I comunisti non sono amici dei poveri. I comunisti possono e devono provare indignazione per lo stato di miseria in cui versano i poveri, ma non possono fermarsi a ciò. Devono sapere che lo stato di povertà non è “naturale”, “normale” o connaturato alla società genericamente intesa: la povertà è frutto dei rapporti di proprietà che si sono determinati e che vedono sempre padroni e sfruttati in lotta fra loro per determinare il corso della storia del genere umano.
Spesso, invece, ci si rivolge al “mutualismo” come pratica politica che deve informare una nuova cultura di massa tra le giovani generazioni in quanto a sedimentazione della lotta sociale. E lo si fa senza nemmeno definirsi comunisti. Sento dire che è “banale” farlo, che è scontato “che siamo comunisti”. Invece non è per niente un dato di fatto, qualcosa di scontato e di comprensibile quasi in un apriorismo dei contenuti lasciati alla valutazione del singolo che assiste al nostro “mutualismo”.

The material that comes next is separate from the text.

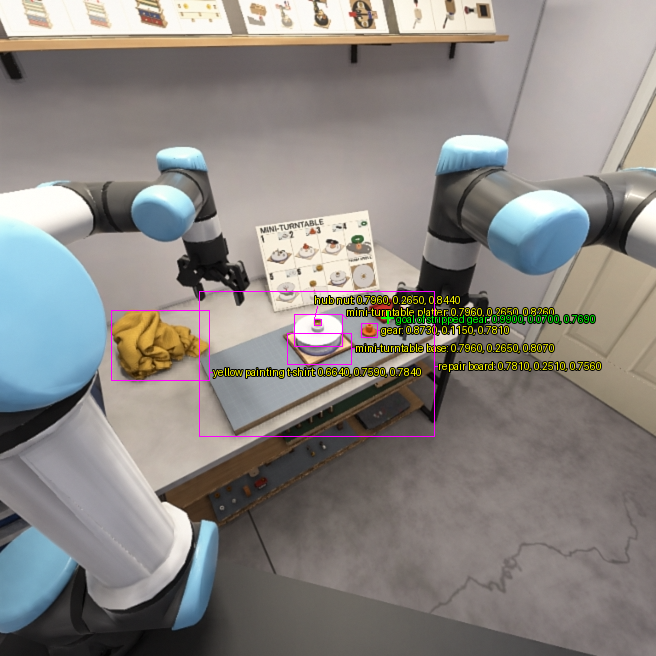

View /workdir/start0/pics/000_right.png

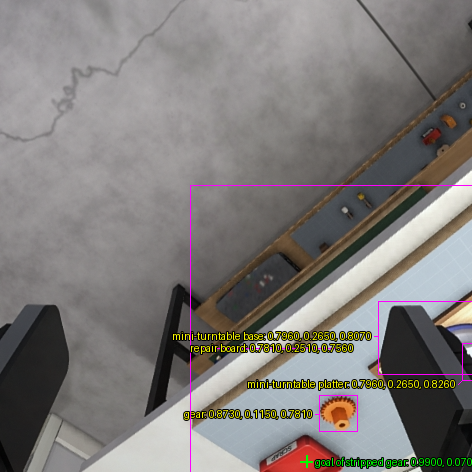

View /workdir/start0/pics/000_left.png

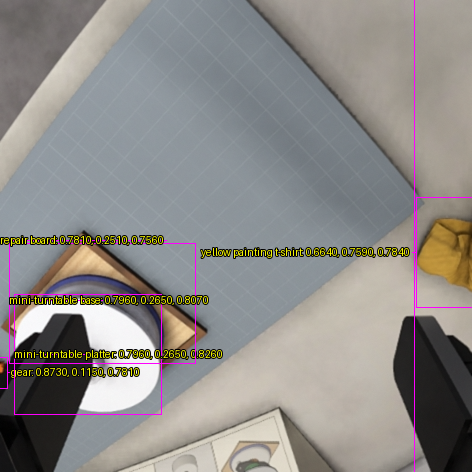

Di per sé il mutualismo non ci parla di critica del capitalismo ma solamente di attacco alla povertà come elemento strutturale.
Quante volte ci ricordiamo che essere comunisti deve significare lottare per abolire la proprietà privata dei mezzi di produzione?
Quante volte ci ricordiamo che dirsi ed essere comunisti vuol dire avere chiaro che non si può definirsi “popolari” per essere dalla parte del popolo?
“Potere al popolo!” vuole costituirsi come soggetto politico? Lo faccia. Ma un partito comunista è altra cosa. E’ contraddizione, errore, capacità di sbagliare magari provando a condizionare quei rapporti di forza di cui sovente si tiene davvero poco conto anche in quelle percentuali elettorali definite come trascurabili, perché le elezioni politiche (o le elezioni in generale) sarebbero trascurabili.
Importanti, certo, ma trascurabili. Questa impostazione culturale è un problema appunto culturale: a me, ad esempio, non appartiene, da comunista libertario, una codificazione del momento elettorale come un accidente da affrontare con una certa insofferenza.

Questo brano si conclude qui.